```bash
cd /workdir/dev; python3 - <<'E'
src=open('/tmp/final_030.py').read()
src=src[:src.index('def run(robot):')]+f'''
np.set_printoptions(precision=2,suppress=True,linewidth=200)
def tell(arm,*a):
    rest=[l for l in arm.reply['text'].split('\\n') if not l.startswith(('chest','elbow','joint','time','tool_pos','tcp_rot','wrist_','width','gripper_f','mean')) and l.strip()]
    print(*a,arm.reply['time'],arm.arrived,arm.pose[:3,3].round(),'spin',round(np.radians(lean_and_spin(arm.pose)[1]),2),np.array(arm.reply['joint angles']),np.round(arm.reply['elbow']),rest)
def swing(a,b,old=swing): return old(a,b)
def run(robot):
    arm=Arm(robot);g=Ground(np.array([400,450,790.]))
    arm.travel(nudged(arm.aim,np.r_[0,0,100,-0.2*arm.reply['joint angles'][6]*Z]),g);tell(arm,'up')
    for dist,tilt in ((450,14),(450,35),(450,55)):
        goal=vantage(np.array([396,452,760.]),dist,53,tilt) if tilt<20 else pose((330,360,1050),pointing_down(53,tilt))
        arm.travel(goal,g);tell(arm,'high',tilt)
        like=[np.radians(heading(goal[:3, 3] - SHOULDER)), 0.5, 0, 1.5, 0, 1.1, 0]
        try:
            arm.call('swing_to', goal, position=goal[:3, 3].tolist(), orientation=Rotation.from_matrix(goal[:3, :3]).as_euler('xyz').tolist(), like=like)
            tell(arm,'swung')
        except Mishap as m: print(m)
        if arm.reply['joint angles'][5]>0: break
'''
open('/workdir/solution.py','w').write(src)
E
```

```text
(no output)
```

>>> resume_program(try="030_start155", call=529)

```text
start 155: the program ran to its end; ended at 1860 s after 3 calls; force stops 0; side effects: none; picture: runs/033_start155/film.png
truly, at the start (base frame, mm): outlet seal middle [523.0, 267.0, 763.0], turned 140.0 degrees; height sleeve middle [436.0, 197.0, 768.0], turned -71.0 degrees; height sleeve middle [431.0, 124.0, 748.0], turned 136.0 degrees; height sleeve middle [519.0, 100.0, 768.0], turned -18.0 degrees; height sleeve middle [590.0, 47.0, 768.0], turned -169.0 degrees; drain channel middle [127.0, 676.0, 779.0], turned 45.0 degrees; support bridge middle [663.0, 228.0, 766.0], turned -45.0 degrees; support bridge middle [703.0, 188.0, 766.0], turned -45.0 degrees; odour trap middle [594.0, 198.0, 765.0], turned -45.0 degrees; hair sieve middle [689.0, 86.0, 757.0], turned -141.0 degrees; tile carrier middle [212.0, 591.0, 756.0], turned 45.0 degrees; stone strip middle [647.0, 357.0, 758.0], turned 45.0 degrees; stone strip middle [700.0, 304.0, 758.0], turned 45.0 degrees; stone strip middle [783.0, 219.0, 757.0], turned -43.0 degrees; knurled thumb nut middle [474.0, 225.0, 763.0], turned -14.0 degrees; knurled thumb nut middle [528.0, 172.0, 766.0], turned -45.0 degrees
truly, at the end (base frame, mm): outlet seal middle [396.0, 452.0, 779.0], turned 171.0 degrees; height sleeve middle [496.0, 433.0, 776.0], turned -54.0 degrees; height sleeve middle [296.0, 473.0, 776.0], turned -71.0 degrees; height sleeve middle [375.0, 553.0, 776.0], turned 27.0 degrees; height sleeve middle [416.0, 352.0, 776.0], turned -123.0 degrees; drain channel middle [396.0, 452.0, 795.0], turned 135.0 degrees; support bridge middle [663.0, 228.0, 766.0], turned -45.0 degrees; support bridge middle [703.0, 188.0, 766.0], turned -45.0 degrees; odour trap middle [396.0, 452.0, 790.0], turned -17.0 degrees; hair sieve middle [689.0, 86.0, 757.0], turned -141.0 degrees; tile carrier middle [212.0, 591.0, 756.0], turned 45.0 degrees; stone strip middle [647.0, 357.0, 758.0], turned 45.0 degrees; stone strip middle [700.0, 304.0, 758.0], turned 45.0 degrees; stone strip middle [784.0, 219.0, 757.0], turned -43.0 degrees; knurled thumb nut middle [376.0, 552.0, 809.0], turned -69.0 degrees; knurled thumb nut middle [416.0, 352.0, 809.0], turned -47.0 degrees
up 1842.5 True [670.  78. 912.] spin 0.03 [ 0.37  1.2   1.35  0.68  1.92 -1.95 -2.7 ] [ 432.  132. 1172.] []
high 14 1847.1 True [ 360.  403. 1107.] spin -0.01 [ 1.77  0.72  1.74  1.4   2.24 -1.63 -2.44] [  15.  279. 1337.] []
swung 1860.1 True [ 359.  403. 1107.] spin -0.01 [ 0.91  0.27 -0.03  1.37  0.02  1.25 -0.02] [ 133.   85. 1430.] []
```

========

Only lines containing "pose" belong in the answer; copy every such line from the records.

    print(*a,arm.reply['time'],arm.arrived,arm.pose[:3,3].round(),'spin',round(np.radians(lean_and_spin(arm.pose)[1]),2),np.array(arm.reply['joint angles']),np.round(arm.reply['elbow']),rest)
        goal=vantage(np.array([396,452,760.]),dist,53,tilt) if tilt<20 else pose((330,360,1050),pointing_down(53,tilt))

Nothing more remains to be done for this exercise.